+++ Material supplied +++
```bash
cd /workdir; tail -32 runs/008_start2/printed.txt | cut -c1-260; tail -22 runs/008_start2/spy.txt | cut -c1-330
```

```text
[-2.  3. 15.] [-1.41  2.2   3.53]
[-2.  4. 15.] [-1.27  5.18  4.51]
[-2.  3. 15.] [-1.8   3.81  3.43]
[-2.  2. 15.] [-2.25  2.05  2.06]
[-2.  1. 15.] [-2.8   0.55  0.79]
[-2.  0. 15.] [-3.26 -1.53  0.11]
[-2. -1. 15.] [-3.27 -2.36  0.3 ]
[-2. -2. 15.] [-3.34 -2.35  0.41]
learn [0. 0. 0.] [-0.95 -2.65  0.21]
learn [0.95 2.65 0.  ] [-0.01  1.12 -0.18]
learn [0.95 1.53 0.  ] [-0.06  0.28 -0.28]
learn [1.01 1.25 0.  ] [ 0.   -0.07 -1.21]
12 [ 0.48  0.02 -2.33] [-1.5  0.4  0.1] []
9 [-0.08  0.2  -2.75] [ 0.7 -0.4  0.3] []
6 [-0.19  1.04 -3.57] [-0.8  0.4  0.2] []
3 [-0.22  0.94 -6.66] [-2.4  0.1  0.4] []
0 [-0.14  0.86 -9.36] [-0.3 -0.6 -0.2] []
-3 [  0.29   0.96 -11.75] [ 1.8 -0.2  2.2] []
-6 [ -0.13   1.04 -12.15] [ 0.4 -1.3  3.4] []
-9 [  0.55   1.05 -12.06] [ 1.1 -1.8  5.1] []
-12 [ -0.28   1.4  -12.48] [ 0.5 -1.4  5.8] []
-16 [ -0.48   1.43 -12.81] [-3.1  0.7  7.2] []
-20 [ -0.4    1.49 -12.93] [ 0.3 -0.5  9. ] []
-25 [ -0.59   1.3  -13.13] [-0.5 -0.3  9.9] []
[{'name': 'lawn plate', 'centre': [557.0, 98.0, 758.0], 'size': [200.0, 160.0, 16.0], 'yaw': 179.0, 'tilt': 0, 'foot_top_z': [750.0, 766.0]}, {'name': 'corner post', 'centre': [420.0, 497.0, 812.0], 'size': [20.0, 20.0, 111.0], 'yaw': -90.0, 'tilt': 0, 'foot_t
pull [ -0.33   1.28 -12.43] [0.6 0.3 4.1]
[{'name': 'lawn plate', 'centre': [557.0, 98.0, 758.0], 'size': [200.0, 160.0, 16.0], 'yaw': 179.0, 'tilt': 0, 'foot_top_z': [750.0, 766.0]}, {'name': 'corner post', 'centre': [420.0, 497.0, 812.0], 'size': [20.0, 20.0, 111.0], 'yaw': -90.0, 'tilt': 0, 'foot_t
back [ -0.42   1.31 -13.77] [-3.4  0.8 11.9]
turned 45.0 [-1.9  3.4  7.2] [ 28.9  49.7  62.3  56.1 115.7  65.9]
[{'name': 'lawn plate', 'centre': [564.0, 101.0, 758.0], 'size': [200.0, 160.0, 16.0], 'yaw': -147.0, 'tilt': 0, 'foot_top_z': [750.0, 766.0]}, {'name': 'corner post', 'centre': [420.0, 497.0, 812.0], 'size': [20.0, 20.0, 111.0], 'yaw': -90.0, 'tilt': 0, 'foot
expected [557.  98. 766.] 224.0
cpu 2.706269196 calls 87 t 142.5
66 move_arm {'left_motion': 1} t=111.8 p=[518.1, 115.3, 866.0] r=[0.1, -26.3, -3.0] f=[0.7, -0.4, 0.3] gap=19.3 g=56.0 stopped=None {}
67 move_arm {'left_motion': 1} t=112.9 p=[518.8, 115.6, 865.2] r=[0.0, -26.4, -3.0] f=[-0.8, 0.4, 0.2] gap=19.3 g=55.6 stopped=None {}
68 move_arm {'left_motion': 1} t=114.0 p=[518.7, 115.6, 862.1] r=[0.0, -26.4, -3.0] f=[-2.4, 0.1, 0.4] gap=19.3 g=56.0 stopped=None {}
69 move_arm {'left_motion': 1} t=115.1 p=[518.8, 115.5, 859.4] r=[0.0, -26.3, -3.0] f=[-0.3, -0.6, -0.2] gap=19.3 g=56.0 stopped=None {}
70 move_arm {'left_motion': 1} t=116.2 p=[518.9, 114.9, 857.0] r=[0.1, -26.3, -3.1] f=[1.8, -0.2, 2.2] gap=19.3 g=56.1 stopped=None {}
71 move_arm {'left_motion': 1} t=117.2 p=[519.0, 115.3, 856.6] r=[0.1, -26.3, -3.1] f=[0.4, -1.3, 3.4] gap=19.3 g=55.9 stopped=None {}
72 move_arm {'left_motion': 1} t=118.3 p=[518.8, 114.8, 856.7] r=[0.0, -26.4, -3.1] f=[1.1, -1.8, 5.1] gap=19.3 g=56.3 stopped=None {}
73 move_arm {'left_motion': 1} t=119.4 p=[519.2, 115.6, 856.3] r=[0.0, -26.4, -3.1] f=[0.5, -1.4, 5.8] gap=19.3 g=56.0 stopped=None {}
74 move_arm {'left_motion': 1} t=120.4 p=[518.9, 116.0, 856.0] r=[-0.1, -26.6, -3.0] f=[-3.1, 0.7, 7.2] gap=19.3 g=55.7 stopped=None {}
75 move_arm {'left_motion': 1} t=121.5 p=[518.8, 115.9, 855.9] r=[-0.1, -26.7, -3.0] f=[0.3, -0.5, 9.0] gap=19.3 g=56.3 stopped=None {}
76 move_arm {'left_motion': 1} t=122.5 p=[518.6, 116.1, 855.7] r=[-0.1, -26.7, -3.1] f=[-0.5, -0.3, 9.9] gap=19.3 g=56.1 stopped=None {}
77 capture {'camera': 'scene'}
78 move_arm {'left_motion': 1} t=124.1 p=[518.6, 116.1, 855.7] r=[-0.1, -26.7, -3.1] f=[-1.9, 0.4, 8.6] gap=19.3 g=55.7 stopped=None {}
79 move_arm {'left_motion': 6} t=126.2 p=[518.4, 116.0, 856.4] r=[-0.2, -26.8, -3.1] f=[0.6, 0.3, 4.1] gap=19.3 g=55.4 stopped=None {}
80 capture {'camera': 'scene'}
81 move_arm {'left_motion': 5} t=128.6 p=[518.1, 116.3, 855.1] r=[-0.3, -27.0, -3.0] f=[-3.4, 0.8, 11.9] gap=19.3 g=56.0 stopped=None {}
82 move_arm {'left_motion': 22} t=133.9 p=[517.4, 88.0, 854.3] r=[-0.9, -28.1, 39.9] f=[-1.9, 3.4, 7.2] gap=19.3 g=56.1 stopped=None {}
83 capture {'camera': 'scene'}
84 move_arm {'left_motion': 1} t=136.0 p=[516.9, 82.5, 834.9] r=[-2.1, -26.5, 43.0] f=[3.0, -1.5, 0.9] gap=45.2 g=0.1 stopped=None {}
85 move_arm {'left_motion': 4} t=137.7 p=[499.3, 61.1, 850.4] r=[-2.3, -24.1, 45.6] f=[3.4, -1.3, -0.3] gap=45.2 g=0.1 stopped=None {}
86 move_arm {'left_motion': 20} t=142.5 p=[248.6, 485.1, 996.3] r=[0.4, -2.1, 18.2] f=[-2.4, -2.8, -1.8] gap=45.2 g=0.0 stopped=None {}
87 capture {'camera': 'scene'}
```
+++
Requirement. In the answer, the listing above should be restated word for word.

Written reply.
```bash
cd /workdir; tail -32 runs/008_start2/printed.txt | cut -c1-260; tail -22 runs/008_start2/spy.txt | cut -c1-330
```

```text
[-2.  3. 15.] [-1.41  2.2   3.53]
[-2.  4. 15.] [-1.27  5.18  4.51]
[-2.  3. 15.] [-1.8   3.81  3.43]
[-2.  2. 15.] [-2.25  2.05  2.06]
[-2.  1. 15.] [-2.8   0.55  0.79]
[-2.  0. 15.] [-3.26 -1.53  0.11]
[-2. -1. 15.] [-3.27 -2.36  0.3 ]
[-2. -2. 15.] [-3.34 -2.35  0.41]
learn [0. 0. 0.] [-0.95 -2.65  0.21]
learn [0.95 2.65 0.  ] [-0.01  1.12 -0.18]
learn [0.95 1.53 0.  ] [-0.06  0.28 -0.28]
learn [1.01 1.25 0.  ] [ 0.   -0.07 -1.21]
12 [ 0.48  0.02 -2.33] [-1.5  0.4  0.1] []
9 [-0.08  0.2  -2.75] [ 0.7 -0.4  0.3] []
6 [-0.19  1.04 -3.57] [-0.8  0.4  0.2] []
3 [-0.22  0.94 -6.66] [-2.4  0.1  0.4] []
0 [-0.14  0.86 -9.36] [-0.3 -0.6 -0.2] []
-3 [  0.29   0.96 -11.75] [ 1.8 -0.2  2.2] []
-6 [ -0.13   1.04 -12.15] [ 0.4 -1.3  3.4] []
-9 [  0.55   1.05 -12.06] [ 1.1 -1.8  5.1] []
-12 [ -0.28   1.4  -12.48] [ 0.5 -1.4  5.8] []
-16 [ -0.48   1.43 -12.81] [-3.1  0.7  7.2] []
-20 [ -0.4    1.49 -12.93] [ 0.3 -0.5  9. ] []
-25 [ -0.59   1.3  -13.13] [-0.5 -0.3  9.9] []
[{'name': 'lawn plate', 'centre': [557.0, 98.0, 758.0], 'size': [200.0, 160.0, 16.0], 'yaw': 179.0, 'tilt': 0, 'foot_top_z': [750.0, 766.0]}, {'name': 'corner post', 'centre': [420.0, 497.0, 812.0], 'size': [20.0, 20.0, 111.0], 'yaw': -90.0, 'tilt': 0, 'foot_t
pull [ -0.33   1.28 -12.43] [0.6 0.3 4.1]
[{'name': 'lawn plate', 'centre': [557.0, 98.0, 758.0], 'size': [200.0, 160.0, 16.0], 'yaw': 179.0, 'tilt': 0, 'foot_top_z': [750.0, 766.0]}, {'name': 'corner post', 'centre': [420.0, 497.0, 812.0], 'size': [20.0, 20.0, 111.0], 'yaw': -90.0, 'tilt': 0, 'foot_t
back [ -0.42   1.31 -13.77] [-3.4  0.8 11.9]
turned 45.0 [-1.9  3.4  7.2] [ 28.9  49.7  62.3  56.1 115.7  65.9]
[{'name': 'lawn plate', 'centre': [564.0, 101.0, 758.0], 'size': [200.0, 160.0, 16.0], 'yaw': -147.0, 'tilt': 0, 'foot_top_z': [750.0, 766.0]}, {'name': 'corner post', 'centre': [420.0, 497.0, 812.0], 'size': [20.0, 20.0, 111.0], 'yaw': -90.0, 'tilt': 0, 'foot
expected [557.  98. 766.] 224.0
cpu 2.706269196 calls 87 t 142.5
66 move_arm {'left_motion': 1} t=111.8 p=[518.1, 115.3, 866.0] r=[0.1, -26.3, -3.0] f=[0.7, -0.4, 0.3] gap=19.3 g=56.0 stopped=None {}
67 move_arm {'left_motion': 1} t=112.9 p=[518.8, 115.6, 865.2] r=[0.0, -26.4, -3.0] f=[-0.8, 0.4, 0.2] gap=19.3 g=55.6 stopped=None {}
68 move_arm {'left_motion': 1} t=114.0 p=[518.7, 115.6, 862.1] r=[0.0, -26.4, -3.0] f=[-2.4, 0.1, 0.4] gap=19.3 g=56.0 stopped=None {}
69 move_arm {'left_motion': 1} t=115.1 p=[518.8, 115.5, 859.4] r=[0.0, -26.3, -3.0] f=[-0.3, -0.6, -0.2] gap=19.3 g=56.0 stopped=None {}
70 move_arm {'left_motion': 1} t=116.2 p=[518.9, 114.9, 857.0] r=[0.1, -26.3, -3.1] f=[1.8, -0.2, 2.2] gap=19.3 g=56.1 stopped=None {}
71 move_arm {'left_motion': 1} t=117.2 p=[519.0, 115.3, 856.6] r=[0.1, -26.3, -3.1] f=[0.4, -1.3, 3.4] gap=19.3 g=55.9 stopped=None {}
72 move_arm {'left_motion': 1} t=118.3 p=[518.8, 114.8, 856.7] r=[0.0, -26.4, -3.1] f=[1.1, -1.8, 5.1] gap=19.3 g=56.3 stopped=None {}
73 move_arm {'left_motion': 1} t=119.4 p=[519.2, 115.6, 856.3] r=[0.0, -26.4, -3.1] f=[0.5, -1.4, 5.8] gap=19.3 g=56.0 stopped=None {}
74 move_arm {'left_motion': 1} t=120.4 p=[518.9, 116.0, 856.0] r=[-0.1, -26.6, -3.0] f=[-3.1, 0.7, 7.2] gap=19.3 g=55.7 stopped=None {}
75 move_arm {'left_motion': 1} t=121.5 p=[518.8, 115.9, 855.9] r=[-0.1, -26.7, -3.0] f=[0.3, -0.5, 9.0] gap=19.3 g=56.3 stopped=None {}
76 move_arm {'left_motion': 1} t=122.5 p=[518.6, 116.1, 855.7] r=[-0.1, -26.7, -3.1] f=[-0.5, -0.3, 9.9] gap=19.3 g=56.1 stopped=None {}
77 capture {'camera': 'scene'}
78 move_arm {'left_motion': 1} t=124.1 p=[518.6, 116.1, 855.7] r=[-0.1, -26.7, -3.1] f=[-1.9, 0.4, 8.6] gap=19.3 g=55.7 stopped=None {}
79 move_arm {'left_motion': 6} t=126.2 p=[518.4, 116.0, 856.4] r=[-0.2, -26.8, -3.1] f=[0.6, 0.3, 4.1] gap=19.3 g=55.4 stopped=None {}
80 capture {'camera': 'scene'}
81 move_arm {'left_motion': 5} t=128.6 p=[518.1, 116.3, 855.1] r=[-0.3, -27.0, -3.0] f=[-3.4, 0.8, 11.9] gap=19.3 g=56.0 stopped=None {}
82 move_arm {'left_motion': 22} t=133.9 p=[517.4, 88.0, 854.3] r=[-0.9, -28.1, 39.9] f=[-1.9, 3.4, 7.2] gap=19.3 g=56.1 stopped=None {}
83 capture {'camera': 'scene'}
84 move_arm {'left_motion': 1} t=136.0 p=[516.9, 82.5, 834.9] r=[-2.1, -26.5, 43.0] f=[3.0, -1.5, 0.9] gap=45.2 g=0.1 stopped=None {}
85 move_arm {'left_motion': 4} t=137.7 p=[499.3, 61.1, 850.4] r=[-2.3, -24.1, 45.6] f=[3.4, -1.3, -0.3] gap=45.2 g=0.1 stopped=None {}
86 move_arm {'left_motion': 20} t=142.5 p=[248.6, 485.1, 996.3] r=[0.4, -2.1, 18.2] f=[-2.4, -2.8, -1.8] gap=45.2 g=0.0 stopped=None {}
87 capture {'camera': 'scene'}
```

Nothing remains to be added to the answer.